Individual states offer student loan forgiveness for services that are in demand. Today, for example, Kentucky needs large-animal vets, Illinois and California need doctors and nurses, and so these states pay off some student loans for graduates that can fill these needs.

Of course, it is best to map out student-loan affordability before entering school, and adjusting as your interest and major changes, but there are options to reduce the burden of student loans if you can find a program that fits your future career plans.

The reality of saving money

savings jar

It is difficult for people to understand, appreciate, and benefit from this key principal of saving money: until your savings pile is over $100,000, do not worry about tax gimmicks or risky investing options. Until your savings is over $100,000, then its earning cannot add up to anything of note.

To illustrate: if you have $4,000 in a college savings account for your child and it earns 7% in a year, or $280, it doesn’t add up to anything meaningful. That $280 won’t even buy textbooks for a single term!

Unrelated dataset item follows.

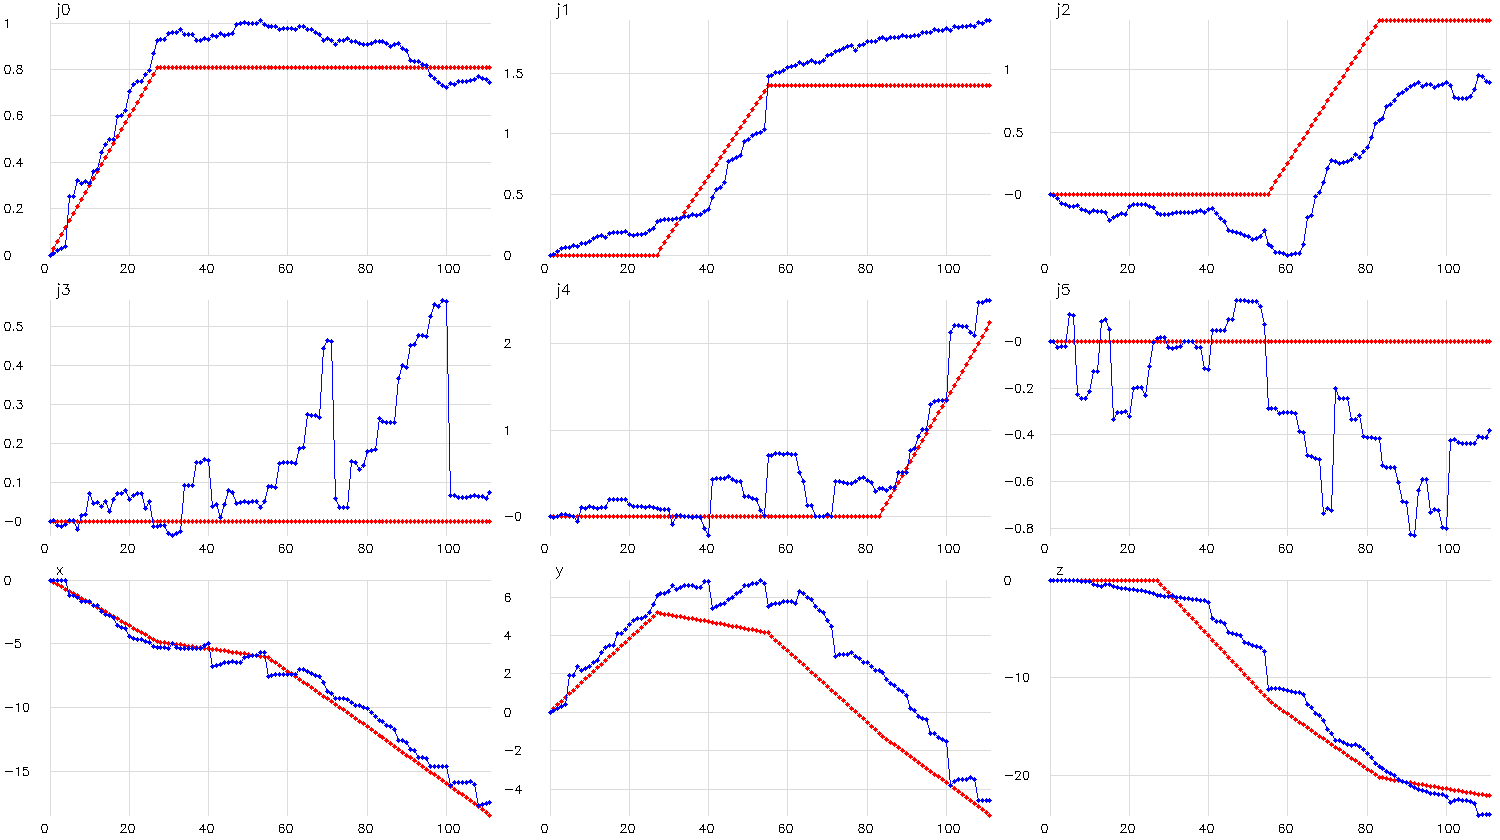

So get it out of your mind that growing a savings account solely from compounding interest or capital gains will fund a college education, a home down payment, or a retirement (in under 10 years).

The only element of savings that matters is your contributions, not what it earns. Your contributions will make up +85% of any account balance held for less than 10 years.

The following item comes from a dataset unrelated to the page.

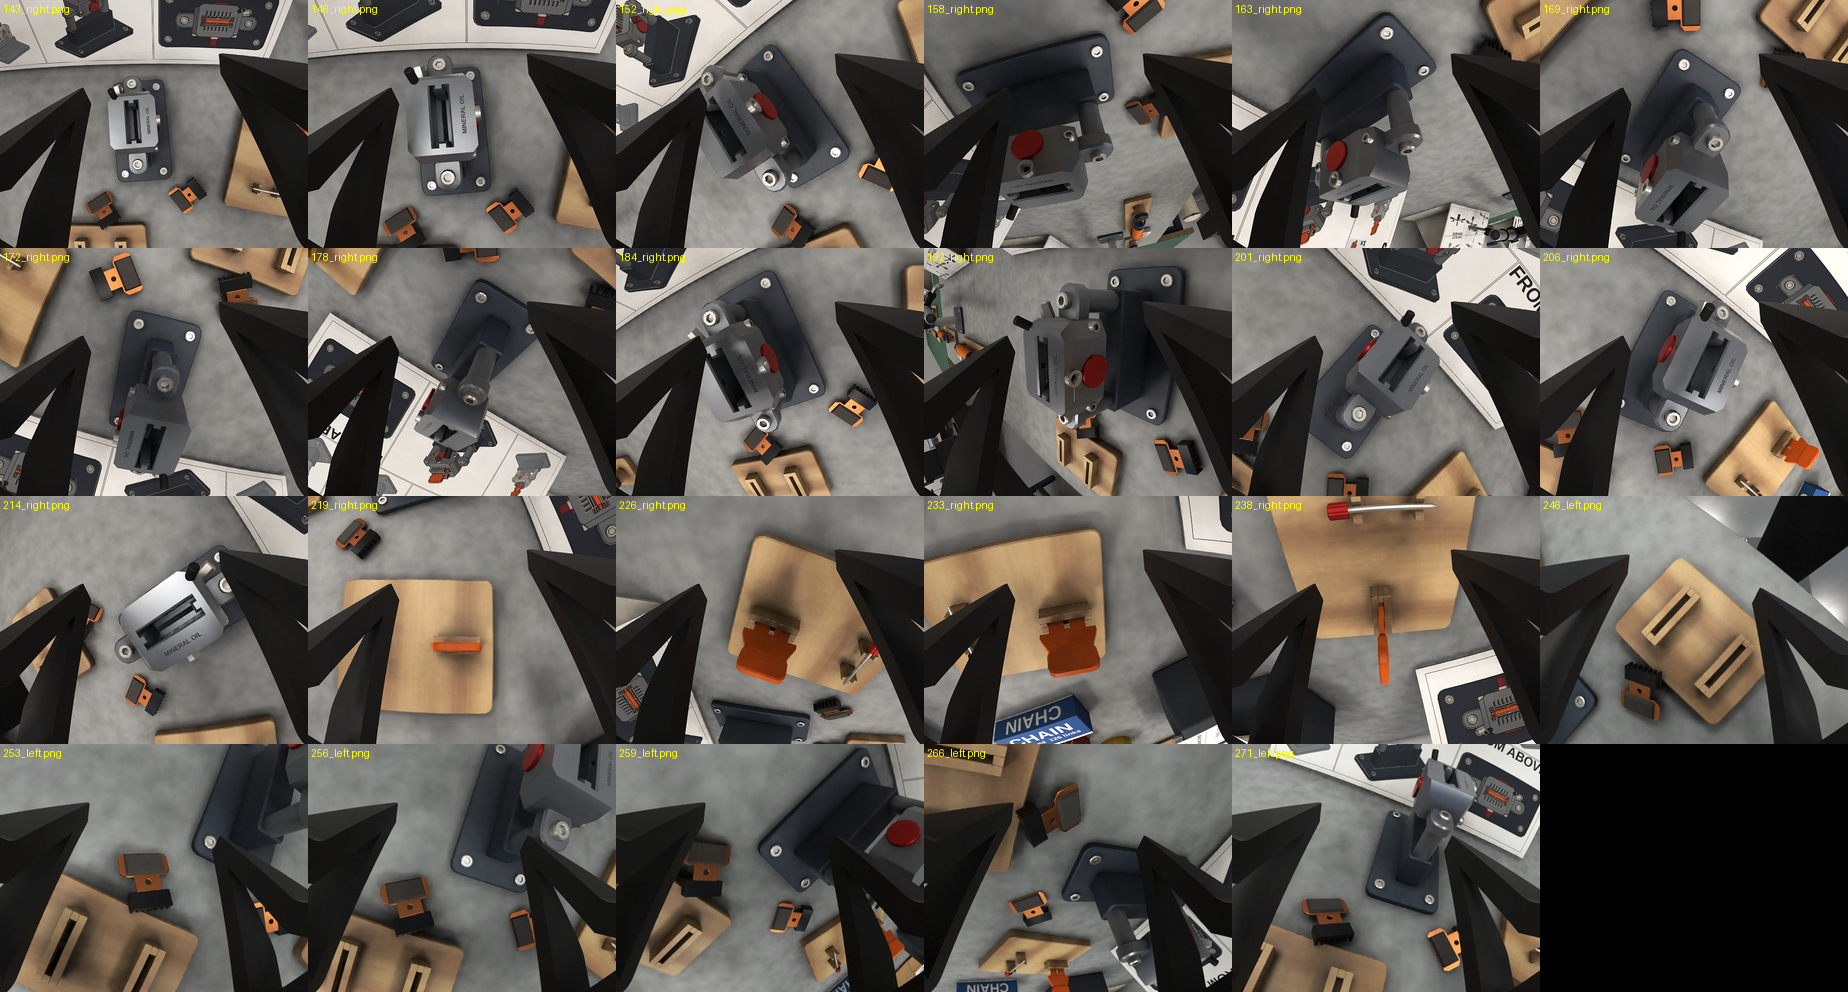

(For an account held for more than 10 years, stock market returns will add an ever-increasing amount to the account balance, but it is never steady. The stock market has fallen -20%, -30%, or -40% in a year. The more money you have, the larger account swings you’ll have to endure with the daily action of the stock market.)

When young parents mess around with qualified college accounts like 529 accounts, Coverdell accounts, or other qualified accounts, and then only add small dollar amounts – they are wasting their time, in my opinion. Saving a couple pennies in taxes is never worth your effort. I know someone who has 3 qualified tax accounts for his 3 kids. These accounts are for their college costs, but he only adds $50 a year to them. This is a joke: over the next 15 years this will only add up to $750 per account. This is about 1 month’s rent – not a meaningful amount of money. These accounts won’t accrue to 1% of the total cost of a university education! Over this tiny amount of money, he’s wasting all kinds of time: setting up the accounts, monitoring mutual funds, tax forms, monitoring the rule changes each year, etc. – all over a negligible amount of money.

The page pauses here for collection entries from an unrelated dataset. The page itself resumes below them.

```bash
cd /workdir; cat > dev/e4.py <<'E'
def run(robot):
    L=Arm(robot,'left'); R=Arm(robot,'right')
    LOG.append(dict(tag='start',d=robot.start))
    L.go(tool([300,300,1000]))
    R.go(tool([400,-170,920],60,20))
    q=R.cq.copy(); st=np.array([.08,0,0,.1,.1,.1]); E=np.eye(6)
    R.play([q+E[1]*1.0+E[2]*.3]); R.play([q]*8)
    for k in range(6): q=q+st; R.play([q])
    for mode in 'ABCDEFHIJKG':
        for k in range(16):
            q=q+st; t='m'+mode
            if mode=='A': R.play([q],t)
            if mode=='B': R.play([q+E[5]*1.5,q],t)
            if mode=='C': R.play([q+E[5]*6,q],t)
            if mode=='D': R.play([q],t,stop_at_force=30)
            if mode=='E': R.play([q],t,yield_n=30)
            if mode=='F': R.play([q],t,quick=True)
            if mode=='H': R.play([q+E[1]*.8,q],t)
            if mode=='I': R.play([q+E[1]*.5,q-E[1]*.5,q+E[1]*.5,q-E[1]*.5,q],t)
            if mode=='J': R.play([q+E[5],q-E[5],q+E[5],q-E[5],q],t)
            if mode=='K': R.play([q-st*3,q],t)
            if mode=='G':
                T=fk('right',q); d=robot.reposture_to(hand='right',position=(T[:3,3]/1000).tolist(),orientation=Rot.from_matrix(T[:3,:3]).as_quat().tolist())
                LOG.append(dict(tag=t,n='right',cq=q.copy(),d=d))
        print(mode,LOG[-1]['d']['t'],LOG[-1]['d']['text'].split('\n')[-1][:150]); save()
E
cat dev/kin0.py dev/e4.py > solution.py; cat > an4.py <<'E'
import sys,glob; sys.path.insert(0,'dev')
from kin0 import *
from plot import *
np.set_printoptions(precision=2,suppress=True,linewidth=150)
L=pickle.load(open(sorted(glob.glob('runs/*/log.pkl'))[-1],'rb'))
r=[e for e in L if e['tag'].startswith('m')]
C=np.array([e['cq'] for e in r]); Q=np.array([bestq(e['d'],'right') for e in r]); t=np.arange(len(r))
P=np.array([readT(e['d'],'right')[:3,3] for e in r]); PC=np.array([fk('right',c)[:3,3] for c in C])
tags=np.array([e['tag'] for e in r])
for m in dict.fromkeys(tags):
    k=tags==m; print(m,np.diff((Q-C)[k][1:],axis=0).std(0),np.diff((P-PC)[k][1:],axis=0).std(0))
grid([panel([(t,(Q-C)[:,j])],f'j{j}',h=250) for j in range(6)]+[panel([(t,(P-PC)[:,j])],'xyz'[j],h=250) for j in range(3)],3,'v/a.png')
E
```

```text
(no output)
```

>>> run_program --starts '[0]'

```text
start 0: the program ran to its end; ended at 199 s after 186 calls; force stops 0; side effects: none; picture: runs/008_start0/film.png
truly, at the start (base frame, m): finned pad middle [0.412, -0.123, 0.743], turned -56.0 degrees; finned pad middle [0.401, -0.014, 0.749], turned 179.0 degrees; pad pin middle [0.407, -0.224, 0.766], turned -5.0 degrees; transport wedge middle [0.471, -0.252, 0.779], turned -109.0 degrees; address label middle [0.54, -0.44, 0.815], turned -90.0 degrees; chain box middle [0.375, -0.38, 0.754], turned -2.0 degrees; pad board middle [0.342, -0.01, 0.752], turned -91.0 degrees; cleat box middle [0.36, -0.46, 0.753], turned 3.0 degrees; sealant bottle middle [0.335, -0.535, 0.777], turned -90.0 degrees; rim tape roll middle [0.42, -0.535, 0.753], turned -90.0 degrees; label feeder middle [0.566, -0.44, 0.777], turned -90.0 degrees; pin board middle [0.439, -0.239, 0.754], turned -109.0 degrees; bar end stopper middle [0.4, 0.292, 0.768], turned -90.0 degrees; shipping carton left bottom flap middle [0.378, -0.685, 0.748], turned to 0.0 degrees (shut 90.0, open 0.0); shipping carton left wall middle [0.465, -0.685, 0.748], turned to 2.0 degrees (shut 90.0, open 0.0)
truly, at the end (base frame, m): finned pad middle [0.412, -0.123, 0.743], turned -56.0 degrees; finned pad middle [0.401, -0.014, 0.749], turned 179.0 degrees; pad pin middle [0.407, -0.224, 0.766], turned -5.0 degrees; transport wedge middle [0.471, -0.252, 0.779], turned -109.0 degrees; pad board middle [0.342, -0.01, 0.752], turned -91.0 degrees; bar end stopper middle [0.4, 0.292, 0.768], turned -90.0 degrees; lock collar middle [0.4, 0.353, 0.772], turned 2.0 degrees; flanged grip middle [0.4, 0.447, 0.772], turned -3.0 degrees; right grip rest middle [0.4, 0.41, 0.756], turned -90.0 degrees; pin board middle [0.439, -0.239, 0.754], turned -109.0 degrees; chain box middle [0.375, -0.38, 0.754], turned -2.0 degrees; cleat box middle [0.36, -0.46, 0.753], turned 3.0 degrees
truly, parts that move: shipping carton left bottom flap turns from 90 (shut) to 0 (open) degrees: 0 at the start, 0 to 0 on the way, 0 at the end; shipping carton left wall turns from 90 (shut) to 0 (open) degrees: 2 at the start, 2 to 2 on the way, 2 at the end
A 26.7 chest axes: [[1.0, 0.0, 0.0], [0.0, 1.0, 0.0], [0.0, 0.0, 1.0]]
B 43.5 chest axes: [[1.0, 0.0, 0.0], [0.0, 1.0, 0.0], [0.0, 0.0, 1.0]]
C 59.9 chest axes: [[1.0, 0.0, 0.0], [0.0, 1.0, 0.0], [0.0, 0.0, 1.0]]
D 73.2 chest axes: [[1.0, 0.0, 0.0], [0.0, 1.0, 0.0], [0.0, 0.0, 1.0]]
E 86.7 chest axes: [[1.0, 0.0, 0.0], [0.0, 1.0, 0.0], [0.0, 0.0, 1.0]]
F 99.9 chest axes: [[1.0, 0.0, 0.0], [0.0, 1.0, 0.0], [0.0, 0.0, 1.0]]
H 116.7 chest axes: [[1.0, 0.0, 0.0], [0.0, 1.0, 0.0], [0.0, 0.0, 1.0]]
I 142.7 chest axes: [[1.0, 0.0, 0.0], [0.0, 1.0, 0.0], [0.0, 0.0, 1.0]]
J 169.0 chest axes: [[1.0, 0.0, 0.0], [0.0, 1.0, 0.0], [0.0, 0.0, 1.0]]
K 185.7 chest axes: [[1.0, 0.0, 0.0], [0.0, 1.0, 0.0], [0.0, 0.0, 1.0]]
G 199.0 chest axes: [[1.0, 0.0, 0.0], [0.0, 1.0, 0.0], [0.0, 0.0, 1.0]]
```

Another reason to avoid qualified accounts with tax advantages is that politicians are always changing the rules and trying to increase the taxes on them. Just this week, President Obama proposed changing 529 college accounts. Instead of the current tax-free withdrawals, Obama wants to tax any gain, (not at low capital-gain tax rates but at higher ordinary-income tax rates,) in all withdrawals from 529 College accounts. Obama wants this tax increase on college savings accounts so that he can hand the money to other college students who don’t have college savings accounts. A year does not pass without some politician trying to increase taxes on retirement accounts as well.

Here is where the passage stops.